Penerapan 'e-rekap' harus sesuai dengan kesiapan penyelenggara, apakah penyelenggara cukup siap menggunakan sistem ini
Jakarta (ANTARA) - Ketua Umum Konstitusi dan Demokrasi (KoDe) Inisiatif Veri Junadi mengatakan penerapan rekapitulasi suara secara elektronik atau "e-rekap" butuh kesiapan sumber daya manusia penyelenggara pemilu.
"Penerapan 'e-rekap' harus sesuai dengan kesiapan penyelenggara, apakah penyelenggara cukup siap menggunakan sistem ini," kata Veri di kantor KoDe Inisitaif, Jakarta Selatan, Rabu.
Veri mengatakan kesiapan teknologi menjadi penting dalam penerapan e-rekap. tetapi jika secara teknologi tidak menjadi persoalan maka dilihat sejauh mana kesiapan SDM penyelenggara pemilu baik ditingkat bawah hingga tingkat pusat.
Tidak hanya SDM penyelenggara tapi juga kesiapan dari peserta pemilu lainnya seperti pengawas pemilu dan partai peserta pemilu.
"Teknologi satu perangkat saja, kesiapan SDM ini yang menjadi tantangan tersendiri," tegasnya.
KPU RI berencana menggunakan e-rekap pada Pilkada serentak 2020. KPU menyebut penggunaan istrumen baru ini lebih cepat dan dapat dipercaya.
Veri mengatakan KoDe menyoroti banyak persoalan selama penyelenggaraan Pemilu 2019 seperti kesulitan mendapatkan data pemilu dan proses berjenjang perhitungan suara membutuhkan waktu yang lama ( satu bulan 10 hari), sehingga persoalan tersebut seharusnya mendapat solusi lebih dulu dari penyelenggaran pemilu, selain urgensi penerapan e-rekap.
Apakah e-rekap bisa menjawab semua tantangan dan persoalan itu, Veri memberikan sejumlah pandangan seperti apa harusnya e-rekap disiapkan oleh KPU selaku penyelenggara.
Meski dari sisi undang-undang pemilu rekapitulasi dapat dilakukan secara manual dan elektronik, tetapi ini perlu diterjemahkan lagi dalam bentuk regulasi sehingga dipahami oleh semua lini.
"Undang-undang pemilu mengamanatkan penghitungan suara prosesnya dilakukan berjenjang, apakah dengan e-rekap ini nantinya itu proses berjenjang itu akan dipangkas itu yang harus diperjelas," ujar Veri.
Selain itu, apakah dimungkinkannya data elektronik tersebut bisa dijadikan sebagai alat bukti.

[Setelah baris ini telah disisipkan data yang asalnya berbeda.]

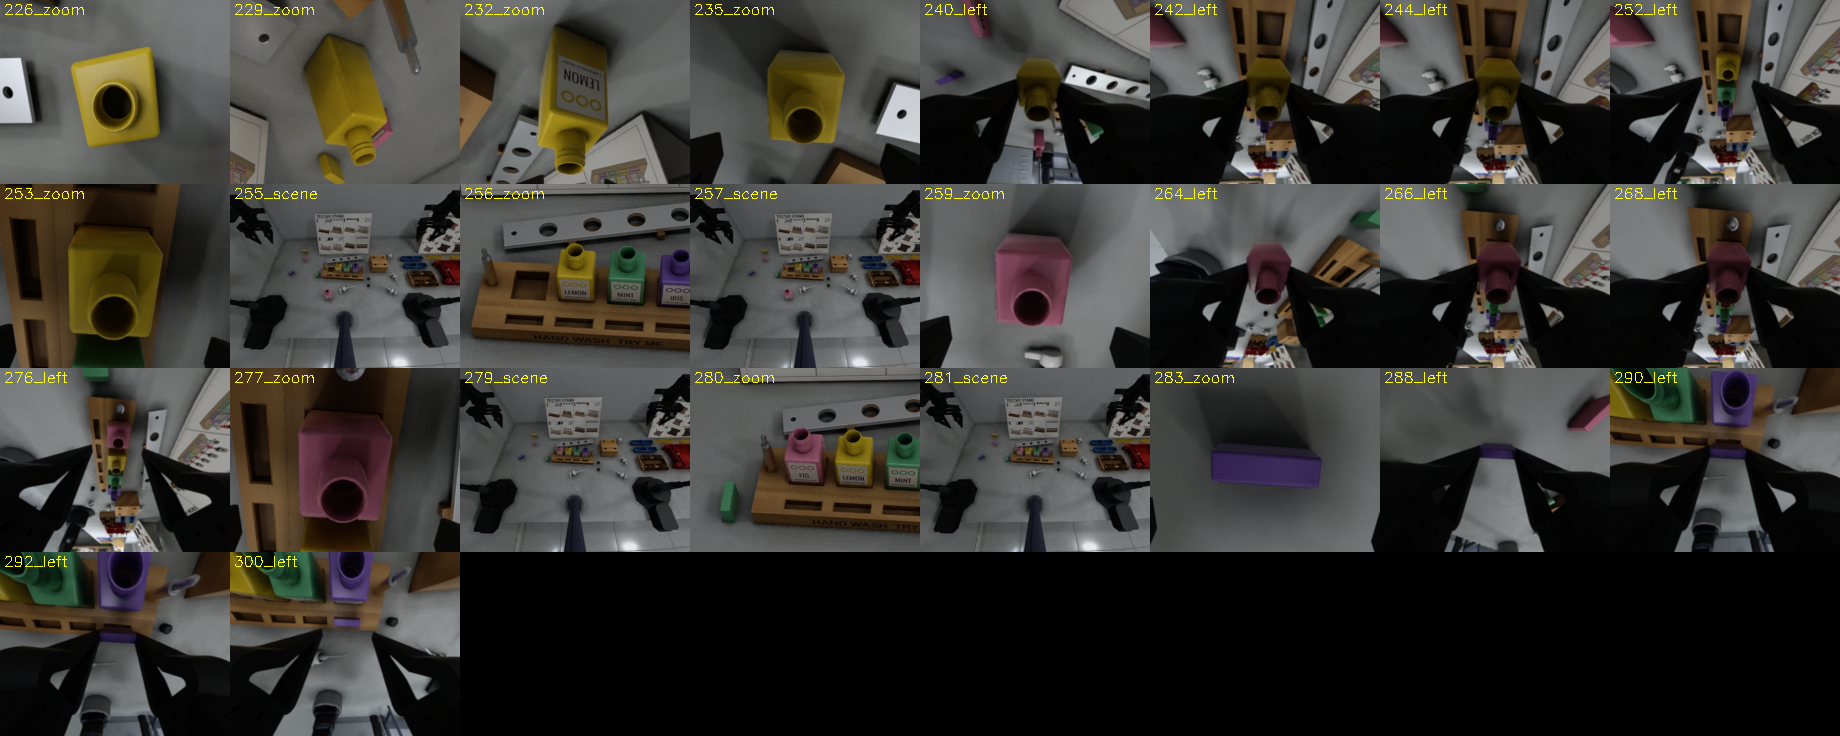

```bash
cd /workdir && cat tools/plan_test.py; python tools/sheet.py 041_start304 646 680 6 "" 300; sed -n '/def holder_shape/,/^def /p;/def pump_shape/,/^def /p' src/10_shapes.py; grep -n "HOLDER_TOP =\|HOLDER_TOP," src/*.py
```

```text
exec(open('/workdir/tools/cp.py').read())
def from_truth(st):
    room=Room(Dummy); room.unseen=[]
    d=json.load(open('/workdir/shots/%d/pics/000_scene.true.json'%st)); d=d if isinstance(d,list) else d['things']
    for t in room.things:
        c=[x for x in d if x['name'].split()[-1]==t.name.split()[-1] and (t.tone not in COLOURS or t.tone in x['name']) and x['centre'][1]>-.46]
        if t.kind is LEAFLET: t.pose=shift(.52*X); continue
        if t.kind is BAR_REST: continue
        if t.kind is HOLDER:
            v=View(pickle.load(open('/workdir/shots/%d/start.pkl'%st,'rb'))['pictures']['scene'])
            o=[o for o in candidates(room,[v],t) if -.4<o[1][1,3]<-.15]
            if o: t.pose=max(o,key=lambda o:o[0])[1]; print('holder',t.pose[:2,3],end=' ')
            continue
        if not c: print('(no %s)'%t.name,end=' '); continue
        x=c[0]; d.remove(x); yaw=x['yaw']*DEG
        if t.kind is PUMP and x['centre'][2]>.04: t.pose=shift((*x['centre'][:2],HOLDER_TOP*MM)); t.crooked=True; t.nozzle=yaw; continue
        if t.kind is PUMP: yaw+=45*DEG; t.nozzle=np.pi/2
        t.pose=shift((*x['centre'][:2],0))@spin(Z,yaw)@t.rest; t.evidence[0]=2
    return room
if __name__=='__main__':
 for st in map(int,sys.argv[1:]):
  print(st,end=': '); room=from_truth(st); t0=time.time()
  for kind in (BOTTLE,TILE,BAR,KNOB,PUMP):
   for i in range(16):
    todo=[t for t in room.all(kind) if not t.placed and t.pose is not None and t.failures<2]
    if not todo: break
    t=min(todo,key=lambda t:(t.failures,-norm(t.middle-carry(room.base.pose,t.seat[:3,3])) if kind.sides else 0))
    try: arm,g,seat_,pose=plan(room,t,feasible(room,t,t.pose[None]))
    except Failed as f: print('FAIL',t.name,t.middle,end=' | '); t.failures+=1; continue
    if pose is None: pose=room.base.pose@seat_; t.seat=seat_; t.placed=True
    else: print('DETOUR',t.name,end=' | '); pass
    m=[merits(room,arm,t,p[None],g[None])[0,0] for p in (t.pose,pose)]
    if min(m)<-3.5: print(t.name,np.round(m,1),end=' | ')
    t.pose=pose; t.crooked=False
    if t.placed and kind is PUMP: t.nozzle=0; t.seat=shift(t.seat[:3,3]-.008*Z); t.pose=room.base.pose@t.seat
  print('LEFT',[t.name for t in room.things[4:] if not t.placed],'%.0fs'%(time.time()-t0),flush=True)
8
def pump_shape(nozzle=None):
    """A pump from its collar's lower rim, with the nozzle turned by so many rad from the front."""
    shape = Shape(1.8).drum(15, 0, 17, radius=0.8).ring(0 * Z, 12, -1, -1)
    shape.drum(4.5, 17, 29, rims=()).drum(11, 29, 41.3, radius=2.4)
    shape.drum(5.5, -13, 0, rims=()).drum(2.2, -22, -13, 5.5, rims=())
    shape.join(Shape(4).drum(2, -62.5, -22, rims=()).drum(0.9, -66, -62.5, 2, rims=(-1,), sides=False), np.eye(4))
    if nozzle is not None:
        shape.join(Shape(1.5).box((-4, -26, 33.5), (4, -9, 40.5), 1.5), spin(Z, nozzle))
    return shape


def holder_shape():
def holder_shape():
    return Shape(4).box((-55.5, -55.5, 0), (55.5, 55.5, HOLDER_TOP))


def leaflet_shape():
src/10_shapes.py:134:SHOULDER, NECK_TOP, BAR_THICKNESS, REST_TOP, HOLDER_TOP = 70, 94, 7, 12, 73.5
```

Berkaca dari sidang Mahkamah Konstitusi, data Situng tidak serta merta bisa dijadikan alat bukti untuk proses sengketa pemilu.
Situng bisa saja digunakan apabila tidak ada lagi alat bukti lain, mau tidak mau sebagai alat bukti akhir yang digunakan.
"Contoh akta notaris pendirian yayasan dan sebagainya, notaris tidak perlu lagi menunggu tandatangan basah menteri, cukup barkode secara elektronik sertifikat terbit dan itu legal," tuturnya.
Terakhir persoalan kepercayaan. Dalam membangun sebuah sistem tanpa ada kepercayaan yang muncul akan menjadi permasalahan.
Untuk membangun kepercayaan itu diperlukan beberapa hal, yakni apakah sistem itu merupakan sistem yang dikehendaki secara hukum, regulasi atau tidak.
"Kalau tidak sepercaya apa pun seseorang kalau ada kepentingan hukum di dalamnya akan dipersoalkan," kata Veri.